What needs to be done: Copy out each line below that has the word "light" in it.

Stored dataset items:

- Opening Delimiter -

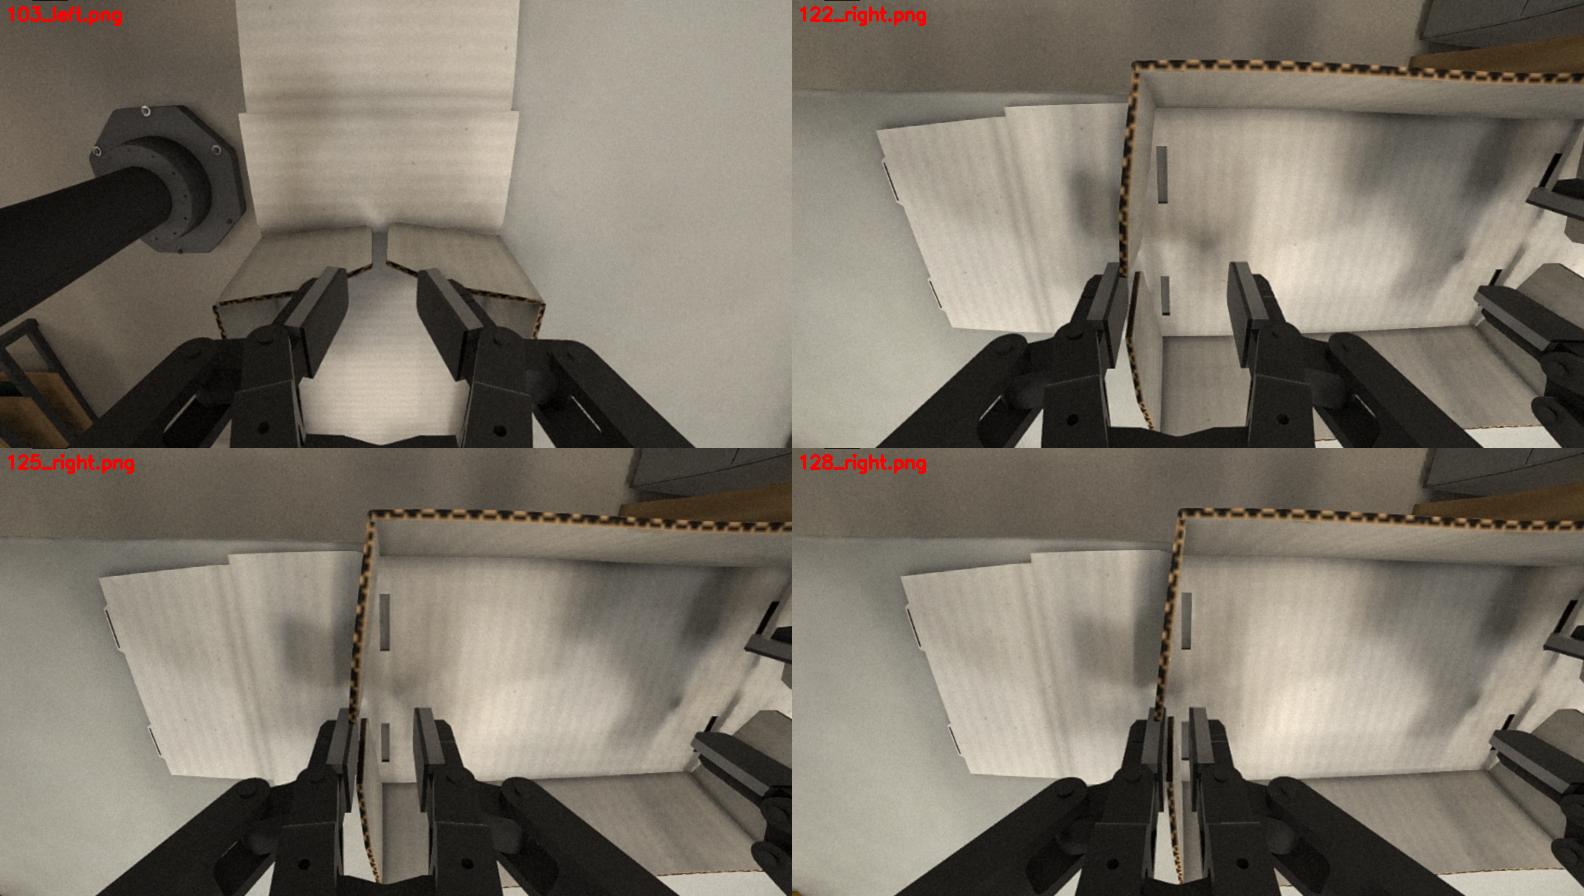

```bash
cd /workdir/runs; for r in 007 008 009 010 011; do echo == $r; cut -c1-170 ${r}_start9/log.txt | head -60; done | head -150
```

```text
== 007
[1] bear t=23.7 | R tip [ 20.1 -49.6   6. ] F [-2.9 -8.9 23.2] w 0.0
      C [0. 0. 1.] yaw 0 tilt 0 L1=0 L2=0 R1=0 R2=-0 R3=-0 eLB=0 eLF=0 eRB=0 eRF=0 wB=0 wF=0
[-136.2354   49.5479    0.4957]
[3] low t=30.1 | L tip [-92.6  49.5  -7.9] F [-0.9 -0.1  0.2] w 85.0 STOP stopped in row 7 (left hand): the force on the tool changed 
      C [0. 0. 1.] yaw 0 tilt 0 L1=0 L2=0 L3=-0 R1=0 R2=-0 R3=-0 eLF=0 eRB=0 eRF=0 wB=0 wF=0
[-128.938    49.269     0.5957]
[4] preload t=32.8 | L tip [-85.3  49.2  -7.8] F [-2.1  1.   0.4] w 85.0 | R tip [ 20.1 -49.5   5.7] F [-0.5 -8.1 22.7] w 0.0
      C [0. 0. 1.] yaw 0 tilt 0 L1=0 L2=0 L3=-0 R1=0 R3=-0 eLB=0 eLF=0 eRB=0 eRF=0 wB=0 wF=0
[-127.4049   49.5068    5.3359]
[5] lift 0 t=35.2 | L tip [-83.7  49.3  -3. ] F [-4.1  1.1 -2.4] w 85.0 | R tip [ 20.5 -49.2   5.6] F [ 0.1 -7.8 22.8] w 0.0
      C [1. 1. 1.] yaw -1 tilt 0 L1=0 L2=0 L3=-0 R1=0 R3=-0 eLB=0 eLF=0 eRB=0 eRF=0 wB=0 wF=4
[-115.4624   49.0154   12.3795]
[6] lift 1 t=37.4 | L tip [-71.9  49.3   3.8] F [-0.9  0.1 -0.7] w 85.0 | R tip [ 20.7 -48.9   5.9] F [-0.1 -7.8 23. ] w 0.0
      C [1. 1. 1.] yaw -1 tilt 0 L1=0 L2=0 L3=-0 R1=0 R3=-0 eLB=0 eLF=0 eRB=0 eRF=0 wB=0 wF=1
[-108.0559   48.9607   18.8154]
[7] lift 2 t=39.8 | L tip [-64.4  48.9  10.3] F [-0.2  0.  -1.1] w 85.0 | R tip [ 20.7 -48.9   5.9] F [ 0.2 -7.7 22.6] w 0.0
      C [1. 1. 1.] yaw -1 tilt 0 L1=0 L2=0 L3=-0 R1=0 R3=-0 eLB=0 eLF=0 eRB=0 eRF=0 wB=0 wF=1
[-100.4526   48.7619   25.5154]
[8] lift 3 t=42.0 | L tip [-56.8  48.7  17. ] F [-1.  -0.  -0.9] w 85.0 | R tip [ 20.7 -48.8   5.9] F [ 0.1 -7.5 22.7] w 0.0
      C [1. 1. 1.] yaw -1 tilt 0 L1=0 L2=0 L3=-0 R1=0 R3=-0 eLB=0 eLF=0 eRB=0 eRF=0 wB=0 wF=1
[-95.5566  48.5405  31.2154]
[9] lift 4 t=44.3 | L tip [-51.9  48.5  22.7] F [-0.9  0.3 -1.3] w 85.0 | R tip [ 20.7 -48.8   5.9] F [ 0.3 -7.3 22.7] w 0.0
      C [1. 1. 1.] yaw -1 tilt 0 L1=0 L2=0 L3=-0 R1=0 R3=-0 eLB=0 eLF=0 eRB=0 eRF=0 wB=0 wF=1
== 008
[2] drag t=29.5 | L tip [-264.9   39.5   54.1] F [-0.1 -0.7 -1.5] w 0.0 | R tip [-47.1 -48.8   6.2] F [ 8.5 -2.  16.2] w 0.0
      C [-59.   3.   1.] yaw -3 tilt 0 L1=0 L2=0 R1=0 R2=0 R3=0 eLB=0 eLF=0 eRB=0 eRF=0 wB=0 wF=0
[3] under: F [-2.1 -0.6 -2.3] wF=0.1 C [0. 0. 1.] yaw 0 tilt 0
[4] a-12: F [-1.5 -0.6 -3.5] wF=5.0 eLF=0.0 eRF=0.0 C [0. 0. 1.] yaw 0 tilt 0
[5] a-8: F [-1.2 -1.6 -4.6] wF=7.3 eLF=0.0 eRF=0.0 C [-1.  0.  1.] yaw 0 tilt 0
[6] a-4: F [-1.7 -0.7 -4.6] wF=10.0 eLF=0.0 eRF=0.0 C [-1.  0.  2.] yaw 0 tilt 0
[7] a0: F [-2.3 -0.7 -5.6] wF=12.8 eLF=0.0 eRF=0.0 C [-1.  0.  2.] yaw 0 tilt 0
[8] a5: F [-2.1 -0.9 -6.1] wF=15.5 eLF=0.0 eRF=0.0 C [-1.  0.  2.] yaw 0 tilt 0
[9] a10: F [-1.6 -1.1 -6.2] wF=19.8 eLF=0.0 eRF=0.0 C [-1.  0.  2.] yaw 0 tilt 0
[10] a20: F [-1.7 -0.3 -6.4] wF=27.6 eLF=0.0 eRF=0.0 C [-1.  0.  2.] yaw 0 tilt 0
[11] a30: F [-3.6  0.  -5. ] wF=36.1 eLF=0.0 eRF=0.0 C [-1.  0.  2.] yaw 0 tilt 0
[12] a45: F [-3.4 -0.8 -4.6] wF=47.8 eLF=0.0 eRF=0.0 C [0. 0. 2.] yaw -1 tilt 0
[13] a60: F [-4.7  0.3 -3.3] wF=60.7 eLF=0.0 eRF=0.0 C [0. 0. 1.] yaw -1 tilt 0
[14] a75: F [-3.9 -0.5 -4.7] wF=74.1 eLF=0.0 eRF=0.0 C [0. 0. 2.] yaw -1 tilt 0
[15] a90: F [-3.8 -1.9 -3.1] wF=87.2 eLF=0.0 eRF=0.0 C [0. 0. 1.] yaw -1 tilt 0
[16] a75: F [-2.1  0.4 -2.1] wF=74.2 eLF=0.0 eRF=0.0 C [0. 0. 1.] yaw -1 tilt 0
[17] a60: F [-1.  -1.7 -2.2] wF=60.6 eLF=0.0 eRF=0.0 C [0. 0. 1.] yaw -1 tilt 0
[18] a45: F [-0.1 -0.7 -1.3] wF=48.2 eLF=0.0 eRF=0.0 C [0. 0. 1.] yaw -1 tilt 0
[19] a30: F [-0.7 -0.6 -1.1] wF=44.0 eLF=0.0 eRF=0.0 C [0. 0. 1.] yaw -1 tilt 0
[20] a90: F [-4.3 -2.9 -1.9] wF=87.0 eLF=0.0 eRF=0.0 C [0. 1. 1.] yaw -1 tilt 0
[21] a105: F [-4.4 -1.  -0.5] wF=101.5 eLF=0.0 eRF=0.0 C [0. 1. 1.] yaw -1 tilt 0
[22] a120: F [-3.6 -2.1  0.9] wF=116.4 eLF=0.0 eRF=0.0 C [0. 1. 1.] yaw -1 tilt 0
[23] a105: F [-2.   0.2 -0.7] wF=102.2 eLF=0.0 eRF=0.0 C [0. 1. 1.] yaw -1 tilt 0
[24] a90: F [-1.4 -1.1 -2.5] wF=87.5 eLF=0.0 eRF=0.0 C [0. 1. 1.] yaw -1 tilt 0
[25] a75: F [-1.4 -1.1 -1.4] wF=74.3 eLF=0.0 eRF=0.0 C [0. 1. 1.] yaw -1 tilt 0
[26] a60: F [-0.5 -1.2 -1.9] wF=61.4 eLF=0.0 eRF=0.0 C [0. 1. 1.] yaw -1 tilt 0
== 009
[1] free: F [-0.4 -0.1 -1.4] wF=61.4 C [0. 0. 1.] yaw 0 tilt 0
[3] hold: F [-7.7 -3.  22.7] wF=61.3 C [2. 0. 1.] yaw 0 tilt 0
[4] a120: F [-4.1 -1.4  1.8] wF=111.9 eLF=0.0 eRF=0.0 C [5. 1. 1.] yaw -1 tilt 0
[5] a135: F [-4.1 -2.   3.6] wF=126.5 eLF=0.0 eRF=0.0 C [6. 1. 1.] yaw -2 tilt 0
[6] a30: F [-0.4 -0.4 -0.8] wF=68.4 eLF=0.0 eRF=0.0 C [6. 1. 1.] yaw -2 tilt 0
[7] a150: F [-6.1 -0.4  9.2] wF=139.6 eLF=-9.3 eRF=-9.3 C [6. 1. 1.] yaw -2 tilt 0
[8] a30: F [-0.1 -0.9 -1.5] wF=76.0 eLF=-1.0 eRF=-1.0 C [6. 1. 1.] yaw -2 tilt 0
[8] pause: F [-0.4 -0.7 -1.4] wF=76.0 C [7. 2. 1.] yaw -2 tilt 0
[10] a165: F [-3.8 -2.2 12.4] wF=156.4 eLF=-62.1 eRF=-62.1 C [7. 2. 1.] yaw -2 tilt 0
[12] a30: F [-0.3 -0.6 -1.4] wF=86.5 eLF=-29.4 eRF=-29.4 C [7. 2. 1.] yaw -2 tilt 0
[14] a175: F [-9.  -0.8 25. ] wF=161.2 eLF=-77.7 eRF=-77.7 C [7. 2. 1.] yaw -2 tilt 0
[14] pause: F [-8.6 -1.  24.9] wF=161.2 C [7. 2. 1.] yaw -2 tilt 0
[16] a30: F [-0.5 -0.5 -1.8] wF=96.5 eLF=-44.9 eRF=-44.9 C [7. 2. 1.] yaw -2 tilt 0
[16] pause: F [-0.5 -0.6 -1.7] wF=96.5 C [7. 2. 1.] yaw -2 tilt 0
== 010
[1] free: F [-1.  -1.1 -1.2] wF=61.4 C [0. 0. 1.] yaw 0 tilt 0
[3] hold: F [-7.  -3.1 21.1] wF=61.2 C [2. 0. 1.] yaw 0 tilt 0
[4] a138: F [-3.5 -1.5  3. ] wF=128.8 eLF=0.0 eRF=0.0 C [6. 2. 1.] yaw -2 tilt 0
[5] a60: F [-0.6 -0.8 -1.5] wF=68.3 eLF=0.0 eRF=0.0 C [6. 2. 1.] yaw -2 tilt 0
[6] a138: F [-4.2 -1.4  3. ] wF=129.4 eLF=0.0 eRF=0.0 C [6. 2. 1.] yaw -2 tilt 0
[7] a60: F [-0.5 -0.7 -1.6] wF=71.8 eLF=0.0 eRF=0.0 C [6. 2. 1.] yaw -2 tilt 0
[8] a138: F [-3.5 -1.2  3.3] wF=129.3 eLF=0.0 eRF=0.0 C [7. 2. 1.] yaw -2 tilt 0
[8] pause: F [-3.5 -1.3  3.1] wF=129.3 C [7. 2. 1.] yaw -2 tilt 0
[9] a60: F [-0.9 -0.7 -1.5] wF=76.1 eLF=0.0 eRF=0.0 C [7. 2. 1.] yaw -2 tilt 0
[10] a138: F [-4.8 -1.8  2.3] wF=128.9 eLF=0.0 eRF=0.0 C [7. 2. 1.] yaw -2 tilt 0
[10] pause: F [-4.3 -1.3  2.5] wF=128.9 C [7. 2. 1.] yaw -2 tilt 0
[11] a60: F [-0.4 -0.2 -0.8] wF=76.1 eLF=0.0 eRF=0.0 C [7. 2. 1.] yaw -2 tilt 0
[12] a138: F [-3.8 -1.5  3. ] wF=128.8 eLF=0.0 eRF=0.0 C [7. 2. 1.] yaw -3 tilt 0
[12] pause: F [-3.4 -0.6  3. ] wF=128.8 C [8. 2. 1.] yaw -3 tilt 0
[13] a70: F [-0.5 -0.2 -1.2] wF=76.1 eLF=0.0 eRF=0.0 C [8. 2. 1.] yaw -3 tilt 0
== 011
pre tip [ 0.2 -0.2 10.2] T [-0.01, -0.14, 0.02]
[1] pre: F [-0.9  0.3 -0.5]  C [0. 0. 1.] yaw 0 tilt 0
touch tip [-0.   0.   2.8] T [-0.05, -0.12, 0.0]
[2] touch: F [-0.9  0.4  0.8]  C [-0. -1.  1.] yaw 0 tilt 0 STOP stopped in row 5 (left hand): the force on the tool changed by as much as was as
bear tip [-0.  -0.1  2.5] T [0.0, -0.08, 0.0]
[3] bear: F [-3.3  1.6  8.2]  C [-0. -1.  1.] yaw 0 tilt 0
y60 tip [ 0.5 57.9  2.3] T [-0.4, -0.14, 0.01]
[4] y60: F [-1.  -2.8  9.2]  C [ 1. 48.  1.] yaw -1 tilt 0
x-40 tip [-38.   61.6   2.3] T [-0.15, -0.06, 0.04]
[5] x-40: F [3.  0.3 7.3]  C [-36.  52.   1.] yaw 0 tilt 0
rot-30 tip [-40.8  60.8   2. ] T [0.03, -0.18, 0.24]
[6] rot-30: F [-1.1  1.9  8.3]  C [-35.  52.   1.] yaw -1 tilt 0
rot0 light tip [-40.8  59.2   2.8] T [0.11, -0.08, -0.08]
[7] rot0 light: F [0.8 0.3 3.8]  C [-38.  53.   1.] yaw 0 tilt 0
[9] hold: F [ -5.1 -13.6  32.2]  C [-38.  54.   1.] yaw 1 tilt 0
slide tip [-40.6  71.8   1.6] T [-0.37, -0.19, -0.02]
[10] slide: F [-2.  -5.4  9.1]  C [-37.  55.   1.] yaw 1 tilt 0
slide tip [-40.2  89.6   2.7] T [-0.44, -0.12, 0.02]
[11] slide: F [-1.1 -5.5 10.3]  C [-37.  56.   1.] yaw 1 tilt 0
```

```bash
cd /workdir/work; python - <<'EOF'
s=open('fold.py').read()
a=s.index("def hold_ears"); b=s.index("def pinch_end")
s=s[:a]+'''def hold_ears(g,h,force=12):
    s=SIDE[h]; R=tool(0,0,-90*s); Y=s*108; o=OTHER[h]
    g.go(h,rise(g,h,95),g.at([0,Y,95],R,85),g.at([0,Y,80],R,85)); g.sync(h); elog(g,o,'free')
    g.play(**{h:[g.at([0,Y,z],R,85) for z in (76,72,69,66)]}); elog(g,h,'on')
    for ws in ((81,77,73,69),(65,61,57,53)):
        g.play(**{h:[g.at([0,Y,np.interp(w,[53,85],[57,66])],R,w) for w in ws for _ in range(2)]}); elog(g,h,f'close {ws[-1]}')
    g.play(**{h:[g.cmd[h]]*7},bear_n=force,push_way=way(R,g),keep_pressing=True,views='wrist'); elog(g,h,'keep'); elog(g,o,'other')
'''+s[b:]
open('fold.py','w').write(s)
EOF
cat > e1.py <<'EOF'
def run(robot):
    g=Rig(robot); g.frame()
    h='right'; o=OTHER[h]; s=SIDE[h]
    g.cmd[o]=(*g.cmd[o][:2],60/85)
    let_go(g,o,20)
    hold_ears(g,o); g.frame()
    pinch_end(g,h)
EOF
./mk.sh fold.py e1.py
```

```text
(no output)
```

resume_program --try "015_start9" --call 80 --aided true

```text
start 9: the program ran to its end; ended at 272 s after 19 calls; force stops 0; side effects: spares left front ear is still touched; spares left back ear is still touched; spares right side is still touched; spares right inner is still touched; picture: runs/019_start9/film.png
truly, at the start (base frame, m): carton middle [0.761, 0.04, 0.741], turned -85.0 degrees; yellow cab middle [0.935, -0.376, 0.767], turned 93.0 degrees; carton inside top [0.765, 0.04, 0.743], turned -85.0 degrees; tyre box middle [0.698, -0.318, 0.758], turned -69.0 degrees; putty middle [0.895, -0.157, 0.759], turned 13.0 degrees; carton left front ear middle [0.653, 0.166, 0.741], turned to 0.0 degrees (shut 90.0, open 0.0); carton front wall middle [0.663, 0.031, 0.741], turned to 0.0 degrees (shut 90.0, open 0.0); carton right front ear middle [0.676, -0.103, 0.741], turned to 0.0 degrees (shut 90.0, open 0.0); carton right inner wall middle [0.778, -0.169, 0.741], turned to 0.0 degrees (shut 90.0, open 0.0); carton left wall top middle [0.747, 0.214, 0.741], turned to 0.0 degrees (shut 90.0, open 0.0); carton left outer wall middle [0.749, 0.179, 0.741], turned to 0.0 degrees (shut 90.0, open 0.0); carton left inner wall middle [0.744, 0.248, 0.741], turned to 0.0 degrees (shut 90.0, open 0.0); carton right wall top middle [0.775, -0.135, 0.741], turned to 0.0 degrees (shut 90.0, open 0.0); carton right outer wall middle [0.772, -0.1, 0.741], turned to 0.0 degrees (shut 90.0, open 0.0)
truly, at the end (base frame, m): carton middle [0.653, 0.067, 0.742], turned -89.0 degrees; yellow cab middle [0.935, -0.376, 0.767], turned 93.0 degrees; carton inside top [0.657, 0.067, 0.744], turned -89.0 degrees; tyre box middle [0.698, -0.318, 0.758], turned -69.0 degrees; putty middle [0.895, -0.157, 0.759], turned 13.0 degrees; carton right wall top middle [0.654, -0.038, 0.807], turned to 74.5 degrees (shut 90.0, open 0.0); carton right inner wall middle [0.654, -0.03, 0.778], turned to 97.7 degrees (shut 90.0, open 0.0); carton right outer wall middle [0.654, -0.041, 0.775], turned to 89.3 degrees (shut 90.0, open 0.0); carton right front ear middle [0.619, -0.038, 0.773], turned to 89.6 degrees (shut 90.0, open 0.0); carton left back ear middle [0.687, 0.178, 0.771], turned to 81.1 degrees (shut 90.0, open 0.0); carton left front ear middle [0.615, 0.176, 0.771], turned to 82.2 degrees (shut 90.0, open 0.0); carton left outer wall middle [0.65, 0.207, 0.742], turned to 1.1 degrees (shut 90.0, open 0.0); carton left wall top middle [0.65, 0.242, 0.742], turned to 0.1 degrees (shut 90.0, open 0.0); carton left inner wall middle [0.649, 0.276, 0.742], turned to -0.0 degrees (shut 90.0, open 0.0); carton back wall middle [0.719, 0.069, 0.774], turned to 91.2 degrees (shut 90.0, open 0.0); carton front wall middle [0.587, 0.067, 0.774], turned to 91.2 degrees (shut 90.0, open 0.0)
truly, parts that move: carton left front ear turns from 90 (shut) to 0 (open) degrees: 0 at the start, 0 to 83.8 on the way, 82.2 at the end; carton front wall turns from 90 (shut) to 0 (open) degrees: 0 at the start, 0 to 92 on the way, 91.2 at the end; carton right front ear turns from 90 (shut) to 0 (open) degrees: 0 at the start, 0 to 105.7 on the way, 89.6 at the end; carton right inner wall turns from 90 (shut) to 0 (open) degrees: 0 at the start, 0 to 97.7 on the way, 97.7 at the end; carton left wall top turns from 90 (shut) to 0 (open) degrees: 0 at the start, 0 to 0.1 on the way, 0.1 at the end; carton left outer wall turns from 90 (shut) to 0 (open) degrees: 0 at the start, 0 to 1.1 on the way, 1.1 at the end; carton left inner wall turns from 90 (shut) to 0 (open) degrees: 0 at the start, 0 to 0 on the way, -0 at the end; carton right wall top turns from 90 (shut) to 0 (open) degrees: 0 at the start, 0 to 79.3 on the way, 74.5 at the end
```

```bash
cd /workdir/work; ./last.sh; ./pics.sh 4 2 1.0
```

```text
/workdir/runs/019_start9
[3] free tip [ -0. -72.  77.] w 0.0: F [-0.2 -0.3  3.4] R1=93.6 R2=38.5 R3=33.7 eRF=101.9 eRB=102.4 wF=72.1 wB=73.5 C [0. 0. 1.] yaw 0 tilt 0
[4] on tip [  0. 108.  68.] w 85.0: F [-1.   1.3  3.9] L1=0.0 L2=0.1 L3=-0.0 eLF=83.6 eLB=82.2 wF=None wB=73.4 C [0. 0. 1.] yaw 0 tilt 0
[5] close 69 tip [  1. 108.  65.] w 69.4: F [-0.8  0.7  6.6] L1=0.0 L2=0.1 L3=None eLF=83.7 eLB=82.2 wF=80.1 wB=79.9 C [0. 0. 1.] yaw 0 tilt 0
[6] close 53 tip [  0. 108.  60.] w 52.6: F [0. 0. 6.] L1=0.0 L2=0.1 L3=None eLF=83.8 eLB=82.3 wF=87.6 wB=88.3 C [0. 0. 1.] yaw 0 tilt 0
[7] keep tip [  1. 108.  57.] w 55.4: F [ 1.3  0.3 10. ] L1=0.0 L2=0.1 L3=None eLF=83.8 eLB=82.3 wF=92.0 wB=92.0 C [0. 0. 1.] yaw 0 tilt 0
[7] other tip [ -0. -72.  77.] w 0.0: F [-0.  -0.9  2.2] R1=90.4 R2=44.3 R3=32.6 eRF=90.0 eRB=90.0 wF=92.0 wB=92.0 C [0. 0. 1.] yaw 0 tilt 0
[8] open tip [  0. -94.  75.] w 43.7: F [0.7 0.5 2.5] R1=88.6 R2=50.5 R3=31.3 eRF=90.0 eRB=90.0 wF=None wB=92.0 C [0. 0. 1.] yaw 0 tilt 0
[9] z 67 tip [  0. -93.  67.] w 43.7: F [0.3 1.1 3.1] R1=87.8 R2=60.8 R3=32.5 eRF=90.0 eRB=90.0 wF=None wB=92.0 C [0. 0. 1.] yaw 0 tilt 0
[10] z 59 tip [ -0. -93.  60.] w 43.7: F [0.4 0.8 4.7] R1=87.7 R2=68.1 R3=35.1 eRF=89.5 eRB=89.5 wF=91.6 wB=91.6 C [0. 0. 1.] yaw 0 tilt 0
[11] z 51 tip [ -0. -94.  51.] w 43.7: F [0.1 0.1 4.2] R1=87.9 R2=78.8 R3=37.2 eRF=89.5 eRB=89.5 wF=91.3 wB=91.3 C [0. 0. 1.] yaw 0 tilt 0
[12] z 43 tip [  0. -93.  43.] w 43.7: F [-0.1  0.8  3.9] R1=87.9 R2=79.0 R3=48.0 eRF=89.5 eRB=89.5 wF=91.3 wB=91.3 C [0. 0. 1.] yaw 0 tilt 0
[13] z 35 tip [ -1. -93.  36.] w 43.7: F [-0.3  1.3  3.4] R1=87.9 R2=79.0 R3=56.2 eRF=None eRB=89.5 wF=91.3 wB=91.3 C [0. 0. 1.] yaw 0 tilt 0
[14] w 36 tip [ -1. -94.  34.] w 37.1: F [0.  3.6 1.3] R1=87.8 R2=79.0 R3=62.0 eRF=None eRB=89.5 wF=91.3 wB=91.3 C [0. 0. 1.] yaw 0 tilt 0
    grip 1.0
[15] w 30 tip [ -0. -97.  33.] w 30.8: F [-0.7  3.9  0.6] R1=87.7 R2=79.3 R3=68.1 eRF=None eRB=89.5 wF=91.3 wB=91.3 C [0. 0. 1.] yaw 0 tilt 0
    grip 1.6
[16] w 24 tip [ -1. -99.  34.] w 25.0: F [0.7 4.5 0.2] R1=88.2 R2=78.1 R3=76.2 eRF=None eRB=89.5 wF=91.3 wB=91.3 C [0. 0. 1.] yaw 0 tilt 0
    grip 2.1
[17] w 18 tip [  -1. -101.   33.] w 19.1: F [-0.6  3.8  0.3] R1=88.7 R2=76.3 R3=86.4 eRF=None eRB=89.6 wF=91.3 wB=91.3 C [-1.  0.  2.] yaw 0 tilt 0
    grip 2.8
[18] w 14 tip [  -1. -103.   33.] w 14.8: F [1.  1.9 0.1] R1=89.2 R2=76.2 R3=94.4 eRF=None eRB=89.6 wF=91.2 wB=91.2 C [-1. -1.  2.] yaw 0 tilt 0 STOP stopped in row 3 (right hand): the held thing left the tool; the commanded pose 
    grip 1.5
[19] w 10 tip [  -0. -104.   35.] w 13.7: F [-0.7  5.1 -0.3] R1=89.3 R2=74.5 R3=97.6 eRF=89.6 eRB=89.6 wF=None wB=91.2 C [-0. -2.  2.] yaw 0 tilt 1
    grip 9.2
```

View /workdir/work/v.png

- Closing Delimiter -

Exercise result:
rot0 light tip [-40.8  59.2   2.8] T [0.11, -0.08, -0.08]
[7] rot0 light: F [0.8 0.3 3.8]  C [-38.  53.   1.] yaw 0 tilt 0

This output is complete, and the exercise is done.